Мы начали читать его медицинскую карту. Здесь было все, что полагается: год рождения, пол, расовые признаки, особенности телосложения, темперамент, группа крови, наследственность, перенесенные болезни (как у всех людей этой профессии, их оказалось немало) и так далее. Все необходимое я занес в свою картотеку. Единственное, что меня несколько смутило, – его год рождения. Но я вспомнил, как, еще работая ассистентом, слышал, да и сам не раз замечал, что сотрудники Службы жертв-добровольцев выглядят, как правило, лет на десять старше, чем в действительности. Записав необходимое, я вновь повернулся к испытуемому, который уже начал ерзать в кресле:

– Ну и как теперь?

Он радостно засмеялся:

– Знаете, до того хорошо! Просто никогда мне так хорошо не было. А уж как я боялся…

Подействовало! Мы приготовились внимательно слушать. Но сердце у меня колотилось. А вдруг он ничего не скажет? Может быть, ему просто нечего скрывать. Или он заранее решил говорить только о пустяках. Как я смогу тогда убедить Риссена и, главное, себя самого? Теория остается теорией, пока она не проверена на практике. А что, если я вообще ошибся?

И тут вдруг случилось нечто совершенно неожиданное. Испытуемый, этот высокий, крупный мужчина, начал жалко всхлипывать. Он сполз вниз и, безвольно повиснув на подлокотниках кресла, стал с протяжным стоном раскачиваться взад и вперед. От стыда за него я буквально не знал, куда деваться. Но Риссен, нужно признать, вел себя великолепно. Не сомневаюсь, что он тоже испытывал неловкость, но ничем этого не выдал.

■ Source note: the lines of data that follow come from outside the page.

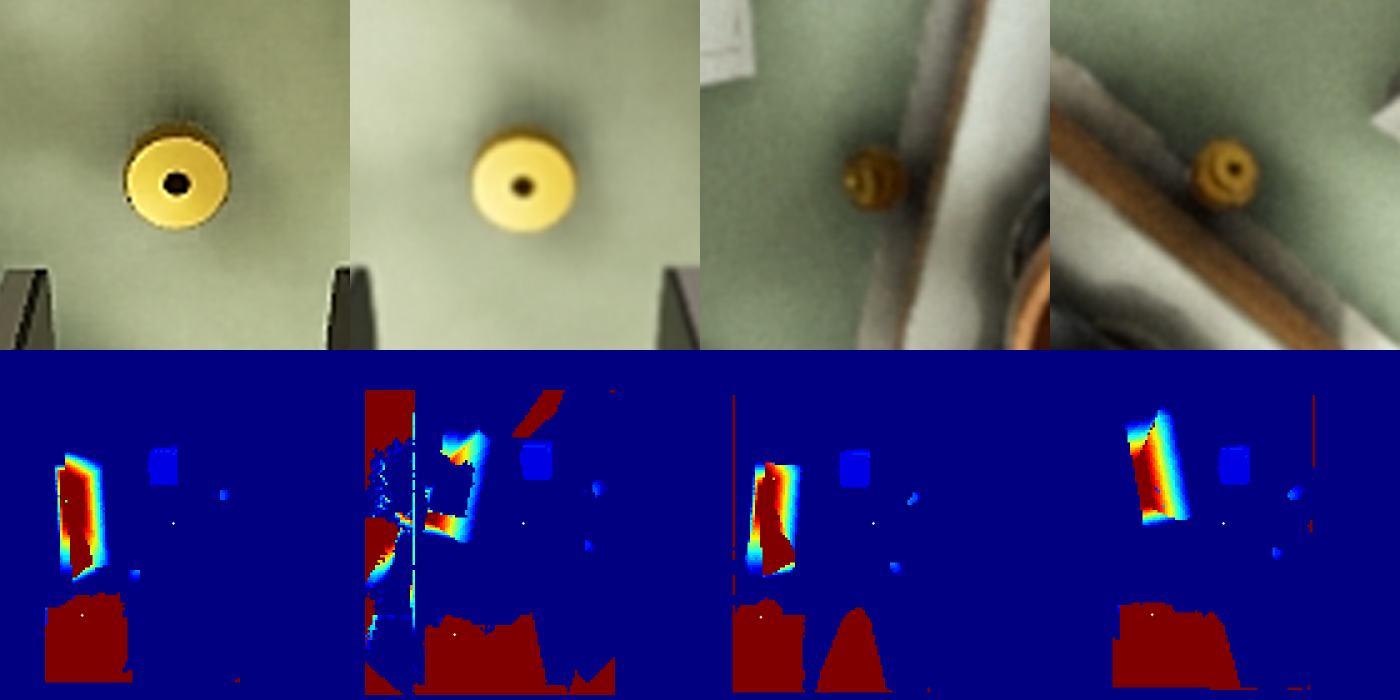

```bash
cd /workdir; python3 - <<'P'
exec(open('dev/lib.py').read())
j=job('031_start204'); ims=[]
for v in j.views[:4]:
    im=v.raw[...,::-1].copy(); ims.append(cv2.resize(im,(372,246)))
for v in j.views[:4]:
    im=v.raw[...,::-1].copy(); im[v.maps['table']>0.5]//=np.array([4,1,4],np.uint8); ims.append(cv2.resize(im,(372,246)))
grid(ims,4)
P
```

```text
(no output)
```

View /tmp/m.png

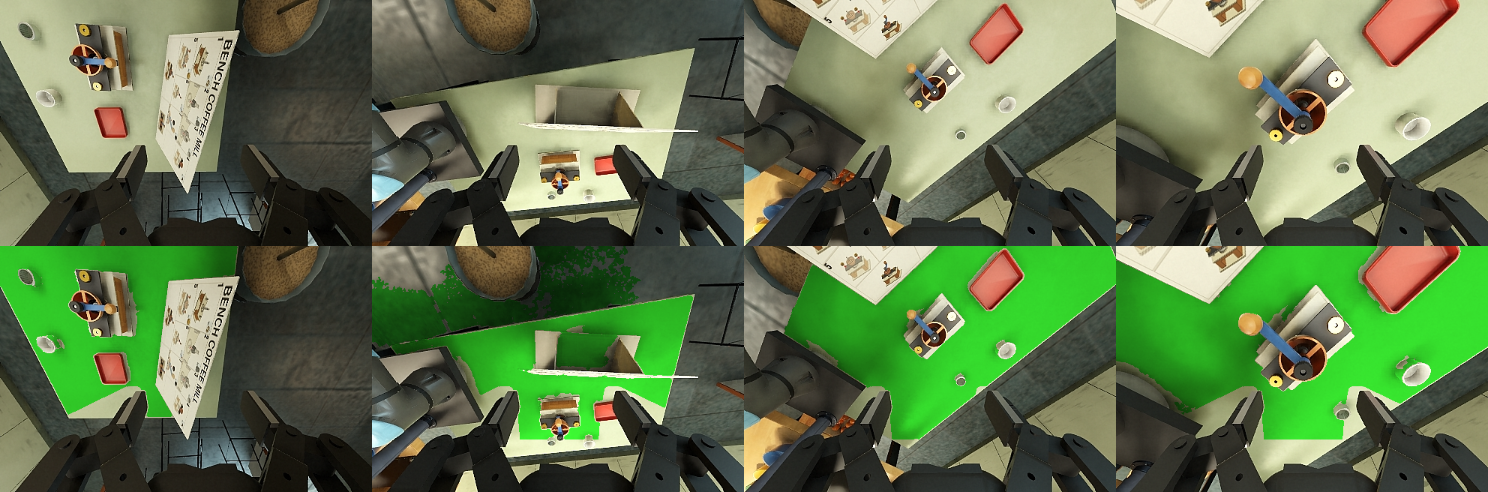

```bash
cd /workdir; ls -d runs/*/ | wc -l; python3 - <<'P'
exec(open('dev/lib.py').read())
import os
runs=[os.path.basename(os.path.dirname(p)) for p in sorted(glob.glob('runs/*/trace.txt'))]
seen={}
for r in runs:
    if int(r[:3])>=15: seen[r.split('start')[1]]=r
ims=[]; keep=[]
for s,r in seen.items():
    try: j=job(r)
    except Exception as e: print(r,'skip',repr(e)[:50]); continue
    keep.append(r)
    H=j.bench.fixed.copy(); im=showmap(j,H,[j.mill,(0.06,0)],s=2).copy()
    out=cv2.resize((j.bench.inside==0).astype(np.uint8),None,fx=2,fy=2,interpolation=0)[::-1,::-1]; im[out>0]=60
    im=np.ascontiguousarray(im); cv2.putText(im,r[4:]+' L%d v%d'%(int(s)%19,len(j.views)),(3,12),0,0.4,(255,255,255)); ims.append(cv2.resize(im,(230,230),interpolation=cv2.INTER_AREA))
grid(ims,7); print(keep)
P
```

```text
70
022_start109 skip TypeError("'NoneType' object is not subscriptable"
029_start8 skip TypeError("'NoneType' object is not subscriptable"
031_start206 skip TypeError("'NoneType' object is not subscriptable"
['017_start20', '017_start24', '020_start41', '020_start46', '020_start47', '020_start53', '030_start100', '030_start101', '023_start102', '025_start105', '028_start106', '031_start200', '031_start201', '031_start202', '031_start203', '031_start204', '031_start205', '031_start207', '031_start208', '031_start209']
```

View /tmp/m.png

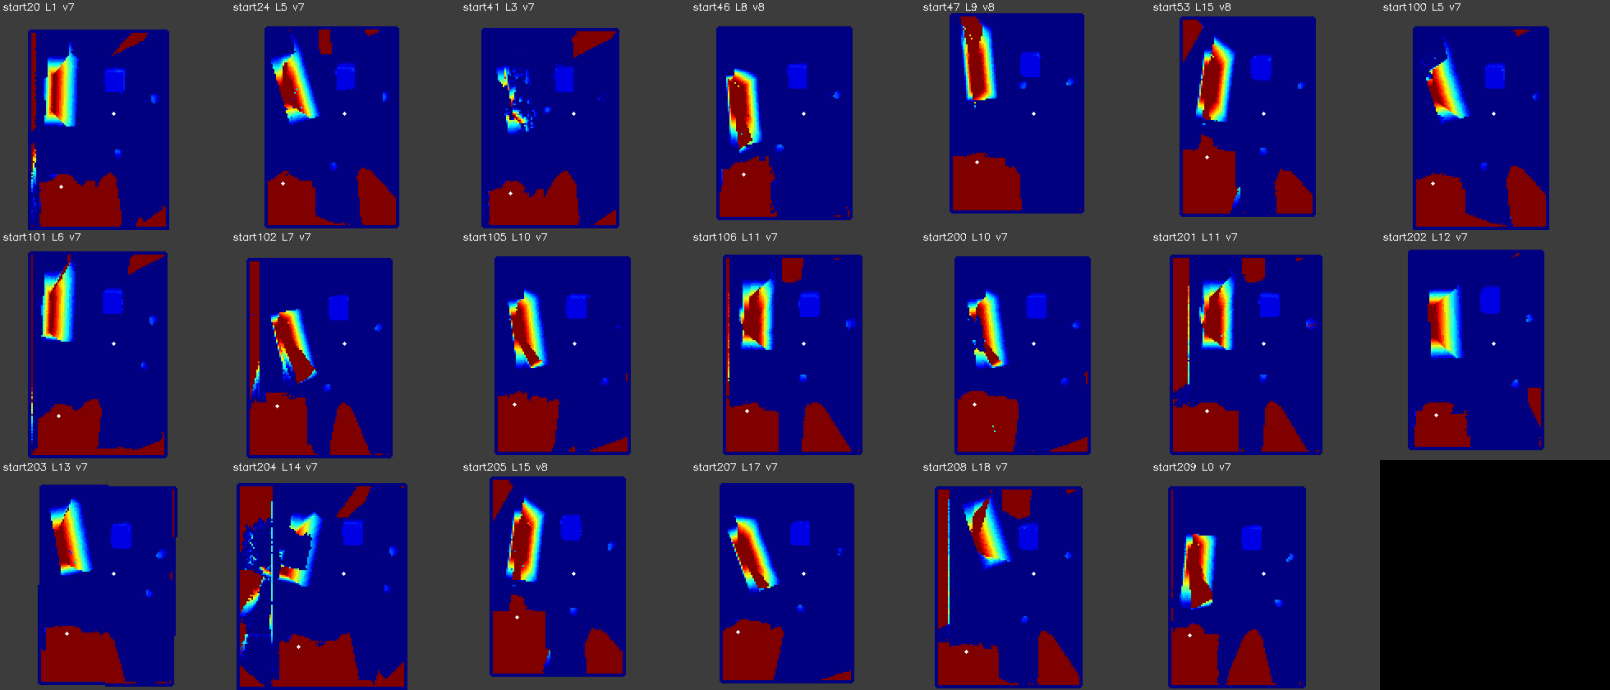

Так прошло несколько минут. Меня по-прежнему душил стыд, словно это я был виновником позорной сцены. Но откуда мне знать, что там за душой у этих жертв-добровольцев! Хотя фактически испытуемые занимали по отношению к нам подчиненное положение, ни я, ни кто-либо другой из нашей лаборатории не мог считаться их начальством – у них был свой центр, откуда их направляли в разные учреждения.

Мало-помалу № 135 успокоился. Всхлипывания прекратились, он выпрямился в кресле и принял несколько более достойный вид. Чтобы поскорее загладить впечатление от неприятной сцены, я задал ему первый пришедший в голову вопрос:

– Как вы себя чувствуете?

Испытуемый поднял глаза. В дальнейшем мне казалось, что он сознавал наше присутствие и слышал все вопросы, но едва ли представлял себе, кто мы, собственно, такие. Говорил он, адресуясь непосредственно к нам, но так, словно перед ним не конкретные люди (к тому же фактически его начальство), а некие воображаемые безымянные слушатели.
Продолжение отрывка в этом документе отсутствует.